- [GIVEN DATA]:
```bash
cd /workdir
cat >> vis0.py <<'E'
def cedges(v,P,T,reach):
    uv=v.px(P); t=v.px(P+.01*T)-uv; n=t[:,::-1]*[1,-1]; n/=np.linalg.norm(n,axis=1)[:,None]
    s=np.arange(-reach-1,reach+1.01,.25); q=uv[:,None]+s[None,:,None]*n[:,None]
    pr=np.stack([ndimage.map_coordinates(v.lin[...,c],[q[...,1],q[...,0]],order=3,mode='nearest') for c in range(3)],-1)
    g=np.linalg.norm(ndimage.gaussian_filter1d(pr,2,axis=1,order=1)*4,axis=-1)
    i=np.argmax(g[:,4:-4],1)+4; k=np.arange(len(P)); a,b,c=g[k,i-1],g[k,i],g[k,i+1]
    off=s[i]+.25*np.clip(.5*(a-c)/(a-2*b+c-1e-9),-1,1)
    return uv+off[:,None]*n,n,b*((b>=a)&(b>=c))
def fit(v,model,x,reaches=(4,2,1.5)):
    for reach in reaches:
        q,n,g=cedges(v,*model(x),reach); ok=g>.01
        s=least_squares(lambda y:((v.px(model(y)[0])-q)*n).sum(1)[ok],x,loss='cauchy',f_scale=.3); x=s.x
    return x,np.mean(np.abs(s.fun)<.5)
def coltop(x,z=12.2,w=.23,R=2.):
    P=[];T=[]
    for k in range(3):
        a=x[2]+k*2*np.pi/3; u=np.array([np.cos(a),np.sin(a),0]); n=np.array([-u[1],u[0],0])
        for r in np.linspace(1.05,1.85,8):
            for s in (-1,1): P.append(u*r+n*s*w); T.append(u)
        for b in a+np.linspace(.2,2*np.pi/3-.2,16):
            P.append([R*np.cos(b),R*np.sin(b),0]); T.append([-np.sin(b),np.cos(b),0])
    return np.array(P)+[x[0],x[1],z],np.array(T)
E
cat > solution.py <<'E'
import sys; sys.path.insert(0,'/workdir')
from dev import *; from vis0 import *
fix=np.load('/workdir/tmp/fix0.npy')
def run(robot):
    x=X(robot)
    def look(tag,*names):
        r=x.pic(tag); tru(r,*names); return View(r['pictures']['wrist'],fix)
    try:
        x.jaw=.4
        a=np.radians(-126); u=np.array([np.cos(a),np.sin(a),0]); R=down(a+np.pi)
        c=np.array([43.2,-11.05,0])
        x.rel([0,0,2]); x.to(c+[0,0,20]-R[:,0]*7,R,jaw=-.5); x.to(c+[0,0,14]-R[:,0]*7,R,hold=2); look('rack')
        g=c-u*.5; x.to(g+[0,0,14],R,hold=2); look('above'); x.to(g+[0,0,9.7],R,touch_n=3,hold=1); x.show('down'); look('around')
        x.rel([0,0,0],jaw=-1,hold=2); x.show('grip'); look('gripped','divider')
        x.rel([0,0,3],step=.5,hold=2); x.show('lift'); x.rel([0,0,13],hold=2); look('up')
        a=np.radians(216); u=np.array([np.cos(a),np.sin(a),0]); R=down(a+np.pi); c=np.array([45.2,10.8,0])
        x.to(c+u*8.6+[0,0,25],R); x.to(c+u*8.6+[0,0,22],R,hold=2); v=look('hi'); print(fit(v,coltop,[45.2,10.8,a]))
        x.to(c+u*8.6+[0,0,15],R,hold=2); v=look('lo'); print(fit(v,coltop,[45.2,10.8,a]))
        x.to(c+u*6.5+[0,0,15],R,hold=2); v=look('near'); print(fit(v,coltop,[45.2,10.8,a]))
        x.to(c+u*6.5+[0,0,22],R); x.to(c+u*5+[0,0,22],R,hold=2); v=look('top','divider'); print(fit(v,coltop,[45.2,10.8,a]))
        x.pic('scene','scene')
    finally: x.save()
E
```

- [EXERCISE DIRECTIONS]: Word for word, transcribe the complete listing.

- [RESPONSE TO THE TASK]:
```bash
cd /workdir
cat >> vis0.py <<'E'
def cedges(v,P,T,reach):
    uv=v.px(P); t=v.px(P+.01*T)-uv; n=t[:,::-1]*[1,-1]; n/=np.linalg.norm(n,axis=1)[:,None]
    s=np.arange(-reach-1,reach+1.01,.25); q=uv[:,None]+s[None,:,None]*n[:,None]
    pr=np.stack([ndimage.map_coordinates(v.lin[...,c],[q[...,1],q[...,0]],order=3,mode='nearest') for c in range(3)],-1)
    g=np.linalg.norm(ndimage.gaussian_filter1d(pr,2,axis=1,order=1)*4,axis=-1)
    i=np.argmax(g[:,4:-4],1)+4; k=np.arange(len(P)); a,b,c=g[k,i-1],g[k,i],g[k,i+1]
    off=s[i]+.25*np.clip(.5*(a-c)/(a-2*b+c-1e-9),-1,1)
    return uv+off[:,None]*n,n,b*((b>=a)&(b>=c))
def fit(v,model,x,reaches=(4,2,1.5)):
    for reach in reaches:
        q,n,g=cedges(v,*model(x),reach); ok=g>.01
        s=least_squares(lambda y:((v.px(model(y)[0])-q)*n).sum(1)[ok],x,loss='cauchy',f_scale=.3); x=s.x
    return x,np.mean(np.abs(s.fun)<.5)
def coltop(x,z=12.2,w=.23,R=2.):
    P=[];T=[]
    for k in range(3):
        a=x[2]+k*2*np.pi/3; u=np.array([np.cos(a),np.sin(a),0]); n=np.array([-u[1],u[0],0])
        for r in np.linspace(1.05,1.85,8):
            for s in (-1,1): P.append(u*r+n*s*w); T.append(u)
        for b in a+np.linspace(.2,2*np.pi/3-.2,16):
            P.append([R*np.cos(b),R*np.sin(b),0]); T.append([-np.sin(b),np.cos(b),0])
    return np.array(P)+[x[0],x[1],z],np.array(T)
E
cat > solution.py <<'E'
import sys; sys.path.insert(0,'/workdir')
from dev import *; from vis0 import *
fix=np.load('/workdir/tmp/fix0.npy')
def run(robot):
    x=X(robot)
    def look(tag,*names):
        r=x.pic(tag); tru(r,*names); return View(r['pictures']['wrist'],fix)
    try:
        x.jaw=.4
        a=np.radians(-126); u=np.array([np.cos(a),np.sin(a),0]); R=down(a+np.pi)
        c=np.array([43.2,-11.05,0])
        x.rel([0,0,2]); x.to(c+[0,0,20]-R[:,0]*7,R,jaw=-.5); x.to(c+[0,0,14]-R[:,0]*7,R,hold=2); look('rack')
        g=c-u*.5; x.to(g+[0,0,14],R,hold=2); look('above'); x.to(g+[0,0,9.7],R,touch_n=3,hold=1); x.show('down'); look('around')
        x.rel([0,0,0],jaw=-1,hold=2); x.show('grip'); look('gripped','divider')
        x.rel([0,0,3],step=.5,hold=2); x.show('lift'); x.rel([0,0,13],hold=2); look('up')
        a=np.radians(216); u=np.array([np.cos(a),np.sin(a),0]); R=down(a+np.pi); c=np.array([45.2,10.8,0])
        x.to(c+u*8.6+[0,0,25],R); x.to(c+u*8.6+[0,0,22],R,hold=2); v=look('hi'); print(fit(v,coltop,[45.2,10.8,a]))
        x.to(c+u*8.6+[0,0,15],R,hold=2); v=look('lo'); print(fit(v,coltop,[45.2,10.8,a]))
        x.to(c+u*6.5+[0,0,15],R,hold=2); v=look('near'); print(fit(v,coltop,[45.2,10.8,a]))
        x.to(c+u*6.5+[0,0,22],R); x.to(c+u*5+[0,0,22],R,hold=2); v=look('top','divider'); print(fit(v,coltop,[45.2,10.8,a]))
        x.pic('scene','scene')
    finally: x.save()
E
```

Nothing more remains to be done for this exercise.